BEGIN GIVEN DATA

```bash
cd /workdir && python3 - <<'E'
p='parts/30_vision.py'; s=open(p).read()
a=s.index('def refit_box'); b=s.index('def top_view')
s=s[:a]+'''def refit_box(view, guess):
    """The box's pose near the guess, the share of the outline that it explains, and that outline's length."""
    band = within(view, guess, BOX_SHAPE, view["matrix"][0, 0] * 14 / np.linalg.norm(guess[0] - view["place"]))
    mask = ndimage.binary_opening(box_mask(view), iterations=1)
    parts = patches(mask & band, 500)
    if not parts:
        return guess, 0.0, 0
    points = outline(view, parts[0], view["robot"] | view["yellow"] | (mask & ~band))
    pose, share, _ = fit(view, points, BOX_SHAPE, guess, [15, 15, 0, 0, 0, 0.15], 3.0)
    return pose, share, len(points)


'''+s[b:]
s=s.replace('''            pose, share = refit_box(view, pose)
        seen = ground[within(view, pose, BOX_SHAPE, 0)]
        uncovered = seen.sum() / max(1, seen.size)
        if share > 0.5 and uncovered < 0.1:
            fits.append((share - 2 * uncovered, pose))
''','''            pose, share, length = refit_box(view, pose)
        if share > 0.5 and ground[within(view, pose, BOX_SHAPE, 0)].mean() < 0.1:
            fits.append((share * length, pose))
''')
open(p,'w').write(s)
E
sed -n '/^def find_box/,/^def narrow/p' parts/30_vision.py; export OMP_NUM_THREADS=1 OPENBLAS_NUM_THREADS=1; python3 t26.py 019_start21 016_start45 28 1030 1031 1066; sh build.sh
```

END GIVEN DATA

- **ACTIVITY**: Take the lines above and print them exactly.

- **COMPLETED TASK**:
```bash
cd /workdir && python3 - <<'E'
p='parts/30_vision.py'; s=open(p).read()
a=s.index('def refit_box'); b=s.index('def top_view')
s=s[:a]+'''def refit_box(view, guess):
    """The box's pose near the guess, the share of the outline that it explains, and that outline's length."""
    band = within(view, guess, BOX_SHAPE, view["matrix"][0, 0] * 14 / np.linalg.norm(guess[0] - view["place"]))
    mask = ndimage.binary_opening(box_mask(view), iterations=1)
    parts = patches(mask & band, 500)
    if not parts:
        return guess, 0.0, 0
    points = outline(view, parts[0], view["robot"] | view["yellow"] | (mask & ~band))
    pose, share, _ = fit(view, points, BOX_SHAPE, guess, [15, 15, 0, 0, 0, 0.15], 3.0)
    return pose, share, len(points)


'''+s[b:]
s=s.replace('''            pose, share = refit_box(view, pose)
        seen = ground[within(view, pose, BOX_SHAPE, 0)]
        uncovered = seen.sum() / max(1, seen.size)
        if share > 0.5 and uncovered < 0.1:
            fits.append((share - 2 * uncovered, pose))
''','''            pose, share, length = refit_box(view, pose)
        if share > 0.5 and ground[within(view, pose, BOX_SHAPE, 0)].mean() < 0.1:
            fits.append((share * length, pose))
''')
open(p,'w').write(s)
E
sed -n '/^def find_box/,/^def narrow/p' parts/30_vision.py; export OMP_NUM_THREADS=1 OPENBLAS_NUM_THREADS=1; python3 t26.py 019_start21 016_start45 28 1030 1031 1066; sh build.sh
```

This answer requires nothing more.